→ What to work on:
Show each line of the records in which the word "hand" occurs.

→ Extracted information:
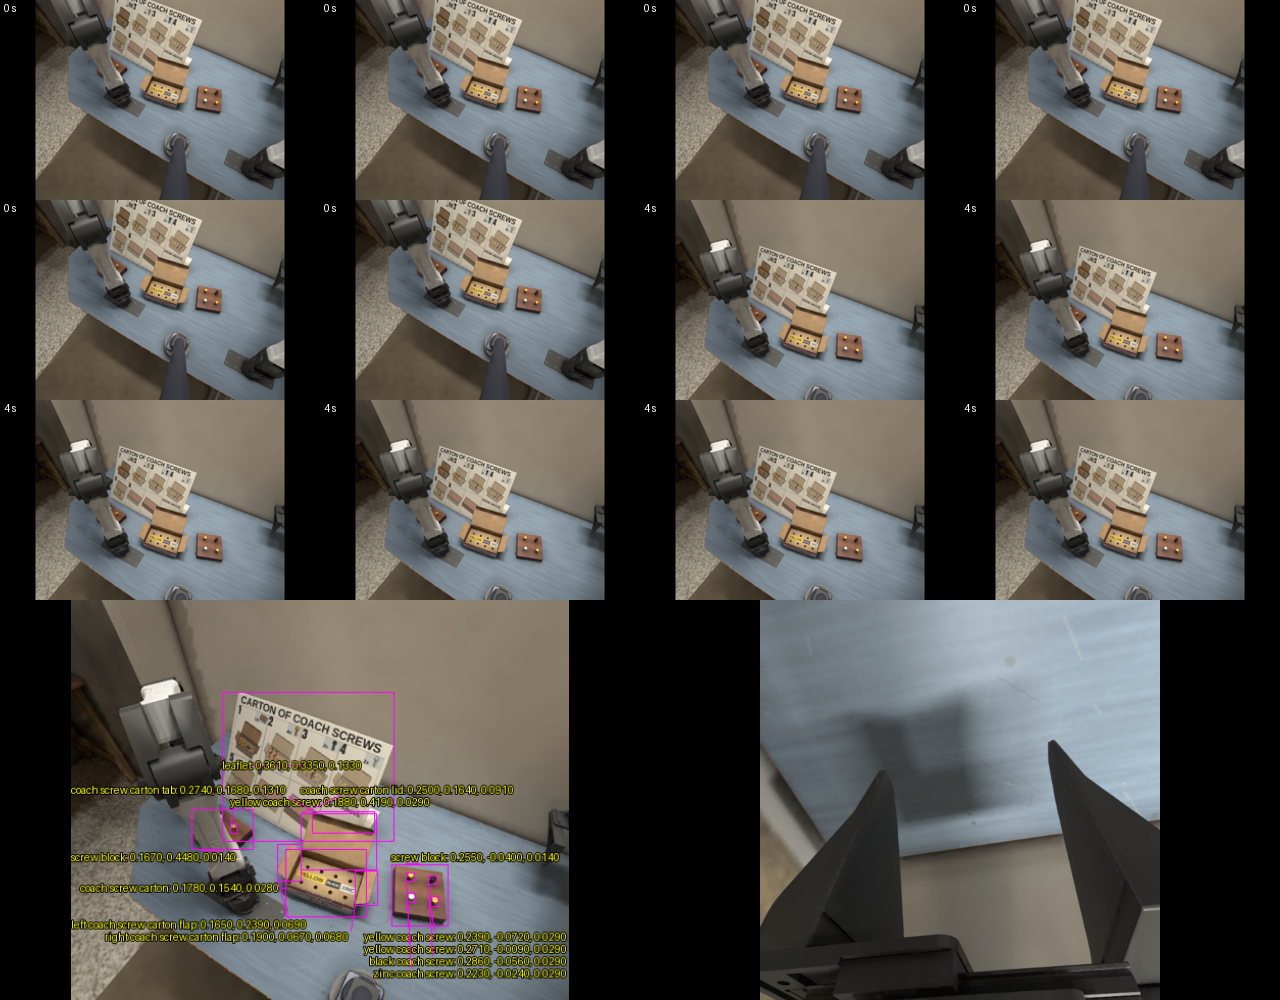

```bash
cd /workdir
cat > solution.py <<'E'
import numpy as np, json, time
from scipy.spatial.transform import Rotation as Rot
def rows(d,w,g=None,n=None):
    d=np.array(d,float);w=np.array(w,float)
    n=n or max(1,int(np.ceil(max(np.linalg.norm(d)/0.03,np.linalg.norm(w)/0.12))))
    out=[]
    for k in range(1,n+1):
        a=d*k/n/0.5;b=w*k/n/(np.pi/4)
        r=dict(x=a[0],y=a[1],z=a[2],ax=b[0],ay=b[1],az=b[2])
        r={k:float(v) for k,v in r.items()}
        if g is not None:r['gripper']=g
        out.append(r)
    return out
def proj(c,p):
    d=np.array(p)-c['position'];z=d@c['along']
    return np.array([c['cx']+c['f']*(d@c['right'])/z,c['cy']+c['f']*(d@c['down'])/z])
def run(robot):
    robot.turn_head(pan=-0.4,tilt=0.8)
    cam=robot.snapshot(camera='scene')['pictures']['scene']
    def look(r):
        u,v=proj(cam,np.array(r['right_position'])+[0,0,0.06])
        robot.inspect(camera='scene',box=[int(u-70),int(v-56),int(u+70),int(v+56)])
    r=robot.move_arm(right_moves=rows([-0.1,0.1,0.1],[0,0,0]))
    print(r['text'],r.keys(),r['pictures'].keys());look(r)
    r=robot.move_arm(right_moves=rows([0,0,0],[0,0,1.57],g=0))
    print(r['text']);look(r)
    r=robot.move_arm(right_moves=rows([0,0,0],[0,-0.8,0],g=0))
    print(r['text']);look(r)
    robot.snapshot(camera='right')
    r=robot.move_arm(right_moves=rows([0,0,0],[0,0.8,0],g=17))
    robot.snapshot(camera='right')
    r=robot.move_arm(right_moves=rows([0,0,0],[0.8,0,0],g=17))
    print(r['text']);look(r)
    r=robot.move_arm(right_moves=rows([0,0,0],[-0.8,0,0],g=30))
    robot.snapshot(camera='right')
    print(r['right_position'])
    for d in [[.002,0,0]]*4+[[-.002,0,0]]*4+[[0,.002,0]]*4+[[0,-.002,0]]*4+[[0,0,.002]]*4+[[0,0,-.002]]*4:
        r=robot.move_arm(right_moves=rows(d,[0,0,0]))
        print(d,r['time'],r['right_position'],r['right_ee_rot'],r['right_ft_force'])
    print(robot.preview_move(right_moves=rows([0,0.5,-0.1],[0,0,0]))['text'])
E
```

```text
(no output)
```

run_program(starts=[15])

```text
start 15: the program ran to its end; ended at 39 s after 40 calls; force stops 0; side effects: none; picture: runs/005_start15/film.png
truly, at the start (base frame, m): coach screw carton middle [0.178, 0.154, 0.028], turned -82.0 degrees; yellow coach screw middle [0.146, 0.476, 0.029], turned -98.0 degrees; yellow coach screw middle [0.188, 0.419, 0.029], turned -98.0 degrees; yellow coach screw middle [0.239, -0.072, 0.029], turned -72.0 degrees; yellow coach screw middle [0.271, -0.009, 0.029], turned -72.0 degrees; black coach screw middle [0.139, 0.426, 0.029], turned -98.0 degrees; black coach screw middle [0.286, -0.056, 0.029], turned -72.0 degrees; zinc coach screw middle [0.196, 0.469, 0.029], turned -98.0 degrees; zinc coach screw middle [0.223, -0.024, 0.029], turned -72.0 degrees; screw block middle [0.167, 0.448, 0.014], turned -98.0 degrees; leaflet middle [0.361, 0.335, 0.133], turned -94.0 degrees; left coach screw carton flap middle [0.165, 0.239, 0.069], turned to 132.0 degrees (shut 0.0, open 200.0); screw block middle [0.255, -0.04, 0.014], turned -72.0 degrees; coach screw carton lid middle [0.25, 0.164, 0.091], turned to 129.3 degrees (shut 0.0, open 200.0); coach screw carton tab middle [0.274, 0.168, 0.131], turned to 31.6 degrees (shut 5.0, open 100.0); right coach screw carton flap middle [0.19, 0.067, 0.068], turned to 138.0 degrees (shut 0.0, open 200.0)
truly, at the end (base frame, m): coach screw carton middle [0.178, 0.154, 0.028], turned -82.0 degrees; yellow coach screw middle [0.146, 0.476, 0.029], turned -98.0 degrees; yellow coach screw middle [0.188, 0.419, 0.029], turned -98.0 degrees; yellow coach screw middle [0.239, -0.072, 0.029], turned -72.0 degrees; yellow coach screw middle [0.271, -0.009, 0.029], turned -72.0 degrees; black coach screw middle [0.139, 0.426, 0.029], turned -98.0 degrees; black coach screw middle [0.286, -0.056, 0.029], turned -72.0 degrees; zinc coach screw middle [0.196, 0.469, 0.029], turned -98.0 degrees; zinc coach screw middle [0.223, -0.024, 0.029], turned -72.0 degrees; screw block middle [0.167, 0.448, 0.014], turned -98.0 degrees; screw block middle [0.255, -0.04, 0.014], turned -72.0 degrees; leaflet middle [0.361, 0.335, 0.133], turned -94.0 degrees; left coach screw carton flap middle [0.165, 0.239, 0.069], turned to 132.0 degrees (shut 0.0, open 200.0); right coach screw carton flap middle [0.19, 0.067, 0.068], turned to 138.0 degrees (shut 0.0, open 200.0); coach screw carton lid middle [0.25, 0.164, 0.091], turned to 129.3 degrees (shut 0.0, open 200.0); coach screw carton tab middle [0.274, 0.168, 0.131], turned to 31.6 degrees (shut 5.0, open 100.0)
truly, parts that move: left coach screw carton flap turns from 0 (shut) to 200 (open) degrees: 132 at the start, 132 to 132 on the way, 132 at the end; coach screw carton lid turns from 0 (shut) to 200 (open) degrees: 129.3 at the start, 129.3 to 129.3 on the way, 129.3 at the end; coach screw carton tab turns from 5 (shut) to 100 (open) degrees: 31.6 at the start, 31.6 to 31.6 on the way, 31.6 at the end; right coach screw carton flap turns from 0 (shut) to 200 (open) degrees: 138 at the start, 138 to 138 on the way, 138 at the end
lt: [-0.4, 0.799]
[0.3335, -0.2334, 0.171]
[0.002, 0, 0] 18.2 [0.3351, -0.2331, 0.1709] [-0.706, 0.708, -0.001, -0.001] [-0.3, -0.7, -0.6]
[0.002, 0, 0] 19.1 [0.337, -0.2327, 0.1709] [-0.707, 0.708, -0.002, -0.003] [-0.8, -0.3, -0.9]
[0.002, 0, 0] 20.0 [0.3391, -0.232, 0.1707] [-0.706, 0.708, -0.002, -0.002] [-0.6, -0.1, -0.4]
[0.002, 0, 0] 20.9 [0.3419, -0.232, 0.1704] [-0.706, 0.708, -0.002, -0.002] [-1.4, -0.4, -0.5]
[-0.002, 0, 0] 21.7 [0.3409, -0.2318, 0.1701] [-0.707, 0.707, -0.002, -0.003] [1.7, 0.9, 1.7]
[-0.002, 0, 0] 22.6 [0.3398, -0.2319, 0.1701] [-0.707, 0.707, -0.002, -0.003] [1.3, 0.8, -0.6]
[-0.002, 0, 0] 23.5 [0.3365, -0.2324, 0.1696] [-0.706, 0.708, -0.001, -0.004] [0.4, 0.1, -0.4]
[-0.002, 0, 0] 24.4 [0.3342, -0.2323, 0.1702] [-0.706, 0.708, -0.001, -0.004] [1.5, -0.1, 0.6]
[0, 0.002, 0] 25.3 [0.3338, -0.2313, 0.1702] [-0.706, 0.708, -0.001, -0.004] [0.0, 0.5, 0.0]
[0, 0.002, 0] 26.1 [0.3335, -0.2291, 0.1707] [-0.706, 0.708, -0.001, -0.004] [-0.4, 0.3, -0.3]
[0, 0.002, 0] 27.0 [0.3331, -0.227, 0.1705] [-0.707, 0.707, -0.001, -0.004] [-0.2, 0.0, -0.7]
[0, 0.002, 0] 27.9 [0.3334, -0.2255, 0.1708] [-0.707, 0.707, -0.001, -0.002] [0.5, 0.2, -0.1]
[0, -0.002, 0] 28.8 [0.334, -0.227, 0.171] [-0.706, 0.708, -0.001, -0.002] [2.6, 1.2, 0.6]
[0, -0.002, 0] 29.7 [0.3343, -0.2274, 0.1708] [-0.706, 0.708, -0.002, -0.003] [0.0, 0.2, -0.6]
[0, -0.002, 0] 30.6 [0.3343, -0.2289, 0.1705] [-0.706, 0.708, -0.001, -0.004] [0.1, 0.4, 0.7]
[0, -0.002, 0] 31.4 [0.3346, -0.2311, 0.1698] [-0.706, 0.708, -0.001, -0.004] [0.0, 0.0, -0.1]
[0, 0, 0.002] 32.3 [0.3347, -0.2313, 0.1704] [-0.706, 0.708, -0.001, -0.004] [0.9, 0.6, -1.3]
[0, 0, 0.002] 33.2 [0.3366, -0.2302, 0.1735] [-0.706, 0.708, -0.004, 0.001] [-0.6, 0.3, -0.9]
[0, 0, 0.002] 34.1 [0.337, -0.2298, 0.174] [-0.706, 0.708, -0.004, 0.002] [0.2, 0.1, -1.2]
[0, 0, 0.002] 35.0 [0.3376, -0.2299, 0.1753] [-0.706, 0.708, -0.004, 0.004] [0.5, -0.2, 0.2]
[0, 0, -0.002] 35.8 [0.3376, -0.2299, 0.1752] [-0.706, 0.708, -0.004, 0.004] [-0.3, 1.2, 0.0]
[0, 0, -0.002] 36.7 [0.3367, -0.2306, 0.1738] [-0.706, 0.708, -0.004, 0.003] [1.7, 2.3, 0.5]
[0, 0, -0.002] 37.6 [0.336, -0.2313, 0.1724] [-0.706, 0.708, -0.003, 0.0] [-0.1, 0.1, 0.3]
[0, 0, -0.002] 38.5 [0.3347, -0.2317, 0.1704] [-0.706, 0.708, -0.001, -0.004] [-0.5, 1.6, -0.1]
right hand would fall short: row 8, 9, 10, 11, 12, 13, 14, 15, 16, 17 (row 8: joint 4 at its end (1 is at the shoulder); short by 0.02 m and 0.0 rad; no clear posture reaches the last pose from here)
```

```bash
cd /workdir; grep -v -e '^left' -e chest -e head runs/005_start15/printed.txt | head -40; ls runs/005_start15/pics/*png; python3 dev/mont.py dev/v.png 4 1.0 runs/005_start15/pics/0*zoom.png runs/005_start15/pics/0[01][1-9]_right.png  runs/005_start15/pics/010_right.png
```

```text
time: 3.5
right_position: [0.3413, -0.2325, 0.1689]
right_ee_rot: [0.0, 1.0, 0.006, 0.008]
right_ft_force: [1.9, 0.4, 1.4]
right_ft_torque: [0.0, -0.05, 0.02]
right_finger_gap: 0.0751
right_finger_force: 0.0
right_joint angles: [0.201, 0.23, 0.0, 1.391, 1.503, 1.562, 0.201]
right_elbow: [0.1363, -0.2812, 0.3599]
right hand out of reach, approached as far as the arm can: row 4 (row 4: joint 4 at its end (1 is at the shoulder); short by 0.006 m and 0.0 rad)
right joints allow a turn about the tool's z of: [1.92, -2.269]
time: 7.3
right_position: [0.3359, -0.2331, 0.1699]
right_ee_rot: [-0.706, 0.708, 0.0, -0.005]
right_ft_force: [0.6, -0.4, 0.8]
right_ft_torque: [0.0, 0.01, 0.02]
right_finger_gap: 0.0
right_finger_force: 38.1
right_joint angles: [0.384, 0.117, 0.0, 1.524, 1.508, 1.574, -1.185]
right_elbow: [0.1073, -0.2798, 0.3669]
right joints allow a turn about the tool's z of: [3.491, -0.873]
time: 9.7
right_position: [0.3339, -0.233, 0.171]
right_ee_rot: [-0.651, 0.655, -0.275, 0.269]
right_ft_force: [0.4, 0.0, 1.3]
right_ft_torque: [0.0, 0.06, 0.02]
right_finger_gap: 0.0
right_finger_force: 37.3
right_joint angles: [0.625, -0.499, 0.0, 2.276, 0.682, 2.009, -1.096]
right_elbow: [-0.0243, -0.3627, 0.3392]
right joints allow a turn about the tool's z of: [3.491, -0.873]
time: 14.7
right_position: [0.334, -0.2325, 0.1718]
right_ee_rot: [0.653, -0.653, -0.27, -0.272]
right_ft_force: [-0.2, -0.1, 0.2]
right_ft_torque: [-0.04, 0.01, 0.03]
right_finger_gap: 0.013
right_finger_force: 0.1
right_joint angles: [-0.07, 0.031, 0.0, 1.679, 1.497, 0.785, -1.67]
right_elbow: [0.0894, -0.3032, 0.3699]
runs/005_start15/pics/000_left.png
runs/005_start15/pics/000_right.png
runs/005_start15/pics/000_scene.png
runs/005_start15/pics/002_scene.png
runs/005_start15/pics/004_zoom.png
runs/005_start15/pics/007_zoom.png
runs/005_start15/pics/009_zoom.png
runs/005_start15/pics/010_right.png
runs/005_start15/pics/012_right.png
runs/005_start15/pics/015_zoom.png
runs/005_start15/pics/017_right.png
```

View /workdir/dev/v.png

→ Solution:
right hand would fall short: row 8, 9, 10, 11, 12, 13, 14, 15, 16, 17 (row 8: joint 4 at its end (1 is at the shoulder); short by 0.02 m and 0.0 rad; no clear posture reaches the last pose from here)
right hand out of reach, approached as far as the arm can: row 4 (row 4: joint 4 at its end (1 is at the shoulder); short by 0.006 m and 0.0 rad)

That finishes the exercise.